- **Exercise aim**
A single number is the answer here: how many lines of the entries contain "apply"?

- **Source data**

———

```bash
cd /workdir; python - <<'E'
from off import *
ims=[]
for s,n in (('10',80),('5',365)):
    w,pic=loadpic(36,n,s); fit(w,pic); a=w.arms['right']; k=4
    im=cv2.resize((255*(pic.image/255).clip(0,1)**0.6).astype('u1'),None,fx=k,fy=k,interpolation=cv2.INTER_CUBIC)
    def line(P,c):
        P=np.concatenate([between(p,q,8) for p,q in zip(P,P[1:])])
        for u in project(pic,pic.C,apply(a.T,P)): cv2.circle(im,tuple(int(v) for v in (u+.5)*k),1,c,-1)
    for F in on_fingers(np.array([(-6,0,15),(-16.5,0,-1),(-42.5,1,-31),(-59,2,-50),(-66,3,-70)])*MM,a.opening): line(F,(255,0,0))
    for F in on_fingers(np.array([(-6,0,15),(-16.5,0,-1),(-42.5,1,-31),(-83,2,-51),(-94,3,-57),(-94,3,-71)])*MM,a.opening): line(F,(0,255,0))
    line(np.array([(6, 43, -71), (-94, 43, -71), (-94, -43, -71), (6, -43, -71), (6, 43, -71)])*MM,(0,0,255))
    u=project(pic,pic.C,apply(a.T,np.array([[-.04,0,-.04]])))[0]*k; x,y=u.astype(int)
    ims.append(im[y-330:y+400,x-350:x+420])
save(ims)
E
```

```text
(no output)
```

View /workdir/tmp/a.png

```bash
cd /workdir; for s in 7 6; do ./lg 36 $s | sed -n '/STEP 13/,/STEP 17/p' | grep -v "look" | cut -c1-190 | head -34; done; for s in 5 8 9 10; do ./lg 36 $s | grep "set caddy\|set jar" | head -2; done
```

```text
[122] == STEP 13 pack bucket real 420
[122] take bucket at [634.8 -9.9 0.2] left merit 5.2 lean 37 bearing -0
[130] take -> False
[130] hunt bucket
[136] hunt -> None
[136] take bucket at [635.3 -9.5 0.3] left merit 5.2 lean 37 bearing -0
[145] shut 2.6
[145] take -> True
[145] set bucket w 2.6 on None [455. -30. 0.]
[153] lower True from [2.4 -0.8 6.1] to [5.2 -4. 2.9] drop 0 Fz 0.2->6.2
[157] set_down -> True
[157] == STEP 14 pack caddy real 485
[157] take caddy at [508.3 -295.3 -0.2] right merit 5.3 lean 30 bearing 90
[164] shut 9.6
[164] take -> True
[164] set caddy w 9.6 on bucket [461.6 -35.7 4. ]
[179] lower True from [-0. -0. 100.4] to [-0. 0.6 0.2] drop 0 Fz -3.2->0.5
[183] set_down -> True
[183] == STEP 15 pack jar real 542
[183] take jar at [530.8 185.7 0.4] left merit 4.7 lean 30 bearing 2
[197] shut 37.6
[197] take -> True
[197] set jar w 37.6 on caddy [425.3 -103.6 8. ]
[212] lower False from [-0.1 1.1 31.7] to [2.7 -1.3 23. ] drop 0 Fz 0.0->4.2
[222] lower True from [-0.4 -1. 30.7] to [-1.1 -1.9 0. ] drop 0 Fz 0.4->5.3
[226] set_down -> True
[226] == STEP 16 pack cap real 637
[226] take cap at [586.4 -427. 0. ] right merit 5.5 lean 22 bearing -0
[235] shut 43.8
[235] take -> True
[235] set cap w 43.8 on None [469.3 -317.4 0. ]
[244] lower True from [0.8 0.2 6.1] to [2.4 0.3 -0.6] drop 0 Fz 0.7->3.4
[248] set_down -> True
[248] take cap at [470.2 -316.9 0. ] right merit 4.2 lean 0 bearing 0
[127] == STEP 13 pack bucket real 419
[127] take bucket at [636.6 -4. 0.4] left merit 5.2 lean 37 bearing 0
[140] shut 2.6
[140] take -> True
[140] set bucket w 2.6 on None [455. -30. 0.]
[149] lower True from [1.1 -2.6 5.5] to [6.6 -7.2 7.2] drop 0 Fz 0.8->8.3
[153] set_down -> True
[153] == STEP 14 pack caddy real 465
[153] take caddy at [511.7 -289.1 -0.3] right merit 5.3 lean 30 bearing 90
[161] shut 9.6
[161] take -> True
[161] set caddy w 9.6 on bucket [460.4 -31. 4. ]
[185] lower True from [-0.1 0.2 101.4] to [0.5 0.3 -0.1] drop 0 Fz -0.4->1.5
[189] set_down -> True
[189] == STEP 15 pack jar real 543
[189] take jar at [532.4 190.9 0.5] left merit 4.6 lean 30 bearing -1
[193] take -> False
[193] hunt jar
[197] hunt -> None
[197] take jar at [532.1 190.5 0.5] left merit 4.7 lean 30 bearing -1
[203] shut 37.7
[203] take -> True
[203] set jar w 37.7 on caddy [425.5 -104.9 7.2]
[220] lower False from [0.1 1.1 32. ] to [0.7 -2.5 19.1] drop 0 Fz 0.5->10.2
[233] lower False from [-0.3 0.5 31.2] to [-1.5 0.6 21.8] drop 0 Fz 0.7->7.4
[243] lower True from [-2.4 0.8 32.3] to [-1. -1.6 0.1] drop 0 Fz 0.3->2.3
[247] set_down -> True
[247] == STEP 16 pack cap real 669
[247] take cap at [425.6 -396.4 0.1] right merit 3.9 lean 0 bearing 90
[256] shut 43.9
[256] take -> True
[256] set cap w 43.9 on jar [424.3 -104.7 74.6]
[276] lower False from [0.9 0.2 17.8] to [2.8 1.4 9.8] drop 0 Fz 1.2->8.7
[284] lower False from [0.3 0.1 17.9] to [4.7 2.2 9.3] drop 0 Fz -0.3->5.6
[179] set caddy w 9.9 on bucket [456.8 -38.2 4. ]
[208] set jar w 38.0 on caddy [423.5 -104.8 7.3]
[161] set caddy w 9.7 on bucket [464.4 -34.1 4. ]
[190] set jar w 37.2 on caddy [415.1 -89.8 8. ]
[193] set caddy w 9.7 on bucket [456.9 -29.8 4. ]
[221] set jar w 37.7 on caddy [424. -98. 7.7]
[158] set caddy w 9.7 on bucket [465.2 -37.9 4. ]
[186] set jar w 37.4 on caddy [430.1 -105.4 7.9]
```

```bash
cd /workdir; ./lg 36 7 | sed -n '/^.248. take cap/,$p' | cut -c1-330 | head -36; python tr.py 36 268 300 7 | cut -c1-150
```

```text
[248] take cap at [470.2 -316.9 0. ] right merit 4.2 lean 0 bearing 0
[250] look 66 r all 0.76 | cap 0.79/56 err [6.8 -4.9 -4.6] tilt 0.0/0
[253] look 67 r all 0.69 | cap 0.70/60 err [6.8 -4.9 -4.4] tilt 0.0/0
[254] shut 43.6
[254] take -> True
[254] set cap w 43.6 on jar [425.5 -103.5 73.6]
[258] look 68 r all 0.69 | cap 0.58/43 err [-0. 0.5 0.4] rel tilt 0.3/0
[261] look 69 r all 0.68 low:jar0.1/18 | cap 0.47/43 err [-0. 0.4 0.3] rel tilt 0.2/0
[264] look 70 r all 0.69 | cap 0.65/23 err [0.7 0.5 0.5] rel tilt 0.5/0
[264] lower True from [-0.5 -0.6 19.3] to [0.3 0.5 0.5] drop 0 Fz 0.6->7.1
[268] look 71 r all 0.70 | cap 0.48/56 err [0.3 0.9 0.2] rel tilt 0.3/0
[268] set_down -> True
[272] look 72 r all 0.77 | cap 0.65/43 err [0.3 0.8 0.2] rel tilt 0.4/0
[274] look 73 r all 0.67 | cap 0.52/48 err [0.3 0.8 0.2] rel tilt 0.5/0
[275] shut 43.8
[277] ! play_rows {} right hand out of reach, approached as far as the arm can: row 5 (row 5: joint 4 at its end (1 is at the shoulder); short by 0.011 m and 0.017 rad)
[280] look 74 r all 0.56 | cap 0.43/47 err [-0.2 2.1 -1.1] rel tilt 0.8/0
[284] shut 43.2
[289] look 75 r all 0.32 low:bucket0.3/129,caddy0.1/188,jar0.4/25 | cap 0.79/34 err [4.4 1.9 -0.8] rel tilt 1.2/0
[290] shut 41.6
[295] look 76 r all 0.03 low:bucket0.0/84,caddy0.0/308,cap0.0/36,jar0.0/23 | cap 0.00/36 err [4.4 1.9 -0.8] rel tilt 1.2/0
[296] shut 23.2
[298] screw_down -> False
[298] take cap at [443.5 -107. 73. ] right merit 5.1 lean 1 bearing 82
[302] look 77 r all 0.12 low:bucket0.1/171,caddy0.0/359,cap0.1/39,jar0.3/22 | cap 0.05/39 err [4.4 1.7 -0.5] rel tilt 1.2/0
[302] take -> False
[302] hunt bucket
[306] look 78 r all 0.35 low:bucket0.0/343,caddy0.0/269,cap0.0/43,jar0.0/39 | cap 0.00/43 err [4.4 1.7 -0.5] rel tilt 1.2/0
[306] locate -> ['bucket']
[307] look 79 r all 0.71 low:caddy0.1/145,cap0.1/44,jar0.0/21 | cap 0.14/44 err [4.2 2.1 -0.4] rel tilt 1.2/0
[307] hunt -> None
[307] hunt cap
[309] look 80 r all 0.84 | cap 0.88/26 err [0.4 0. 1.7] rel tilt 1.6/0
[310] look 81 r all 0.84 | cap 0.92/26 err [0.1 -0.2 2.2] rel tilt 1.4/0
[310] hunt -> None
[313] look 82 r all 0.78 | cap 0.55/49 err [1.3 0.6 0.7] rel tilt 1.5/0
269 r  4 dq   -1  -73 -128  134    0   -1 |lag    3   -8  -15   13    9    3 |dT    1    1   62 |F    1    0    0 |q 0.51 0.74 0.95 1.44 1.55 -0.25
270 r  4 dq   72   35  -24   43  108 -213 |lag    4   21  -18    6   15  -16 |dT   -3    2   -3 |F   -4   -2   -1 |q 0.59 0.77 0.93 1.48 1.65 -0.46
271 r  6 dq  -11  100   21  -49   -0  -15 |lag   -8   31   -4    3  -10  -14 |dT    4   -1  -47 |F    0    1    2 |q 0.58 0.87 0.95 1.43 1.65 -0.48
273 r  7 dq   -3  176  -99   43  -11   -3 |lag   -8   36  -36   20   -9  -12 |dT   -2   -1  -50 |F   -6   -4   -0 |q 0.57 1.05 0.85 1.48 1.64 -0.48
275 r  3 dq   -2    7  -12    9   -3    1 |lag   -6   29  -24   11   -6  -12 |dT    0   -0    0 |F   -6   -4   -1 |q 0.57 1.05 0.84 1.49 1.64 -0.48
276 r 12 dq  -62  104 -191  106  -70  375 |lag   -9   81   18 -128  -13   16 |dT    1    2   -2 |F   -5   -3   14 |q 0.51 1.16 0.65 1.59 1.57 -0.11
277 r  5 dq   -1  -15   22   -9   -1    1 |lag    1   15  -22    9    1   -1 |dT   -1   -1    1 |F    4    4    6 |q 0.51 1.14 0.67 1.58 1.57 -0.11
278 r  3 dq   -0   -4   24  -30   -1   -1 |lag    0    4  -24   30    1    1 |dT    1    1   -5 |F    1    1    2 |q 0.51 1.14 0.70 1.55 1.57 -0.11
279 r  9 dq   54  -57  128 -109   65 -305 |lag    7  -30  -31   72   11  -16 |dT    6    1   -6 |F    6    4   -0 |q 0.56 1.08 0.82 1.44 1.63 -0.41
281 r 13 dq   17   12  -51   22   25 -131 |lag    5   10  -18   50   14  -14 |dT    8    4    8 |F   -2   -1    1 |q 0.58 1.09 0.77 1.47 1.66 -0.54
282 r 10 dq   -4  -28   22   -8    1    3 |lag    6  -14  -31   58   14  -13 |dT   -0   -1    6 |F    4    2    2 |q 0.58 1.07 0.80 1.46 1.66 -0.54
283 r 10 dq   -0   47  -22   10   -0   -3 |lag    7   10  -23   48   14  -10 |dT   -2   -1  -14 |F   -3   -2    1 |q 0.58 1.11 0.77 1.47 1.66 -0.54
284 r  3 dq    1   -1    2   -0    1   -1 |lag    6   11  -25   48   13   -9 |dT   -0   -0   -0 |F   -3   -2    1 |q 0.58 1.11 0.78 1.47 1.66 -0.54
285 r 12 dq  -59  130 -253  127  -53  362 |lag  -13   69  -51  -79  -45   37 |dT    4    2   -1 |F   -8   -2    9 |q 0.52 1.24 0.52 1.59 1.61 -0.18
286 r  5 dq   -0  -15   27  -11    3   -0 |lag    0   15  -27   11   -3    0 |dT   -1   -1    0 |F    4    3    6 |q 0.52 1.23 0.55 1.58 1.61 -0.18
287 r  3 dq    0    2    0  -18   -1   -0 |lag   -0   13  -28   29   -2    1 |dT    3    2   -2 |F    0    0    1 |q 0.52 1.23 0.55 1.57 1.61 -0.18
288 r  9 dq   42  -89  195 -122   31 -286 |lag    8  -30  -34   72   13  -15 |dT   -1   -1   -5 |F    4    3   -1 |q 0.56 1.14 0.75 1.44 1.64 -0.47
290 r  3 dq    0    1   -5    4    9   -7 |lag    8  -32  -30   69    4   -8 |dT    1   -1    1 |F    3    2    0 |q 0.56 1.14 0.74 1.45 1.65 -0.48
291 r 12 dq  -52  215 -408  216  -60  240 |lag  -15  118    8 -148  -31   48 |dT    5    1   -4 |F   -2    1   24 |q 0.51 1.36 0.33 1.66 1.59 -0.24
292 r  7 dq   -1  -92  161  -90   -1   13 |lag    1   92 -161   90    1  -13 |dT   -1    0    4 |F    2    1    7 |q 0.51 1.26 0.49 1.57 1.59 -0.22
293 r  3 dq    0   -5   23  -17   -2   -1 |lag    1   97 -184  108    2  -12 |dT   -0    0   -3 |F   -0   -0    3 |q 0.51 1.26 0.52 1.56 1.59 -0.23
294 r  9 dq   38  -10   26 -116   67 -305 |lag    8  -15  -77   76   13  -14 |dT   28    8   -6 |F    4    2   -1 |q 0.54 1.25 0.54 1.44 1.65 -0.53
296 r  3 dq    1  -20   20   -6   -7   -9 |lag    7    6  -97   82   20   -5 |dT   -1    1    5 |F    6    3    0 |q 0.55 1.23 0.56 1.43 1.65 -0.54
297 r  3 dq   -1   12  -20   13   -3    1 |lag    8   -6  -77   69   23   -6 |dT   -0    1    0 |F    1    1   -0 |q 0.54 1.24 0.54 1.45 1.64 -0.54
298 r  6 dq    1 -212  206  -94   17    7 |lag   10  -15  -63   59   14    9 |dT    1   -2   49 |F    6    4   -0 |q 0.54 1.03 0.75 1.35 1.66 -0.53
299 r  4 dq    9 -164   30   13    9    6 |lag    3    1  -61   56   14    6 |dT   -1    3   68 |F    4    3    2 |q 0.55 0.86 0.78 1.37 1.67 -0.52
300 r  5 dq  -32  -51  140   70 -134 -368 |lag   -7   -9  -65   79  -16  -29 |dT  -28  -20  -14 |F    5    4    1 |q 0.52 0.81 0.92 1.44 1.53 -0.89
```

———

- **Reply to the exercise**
2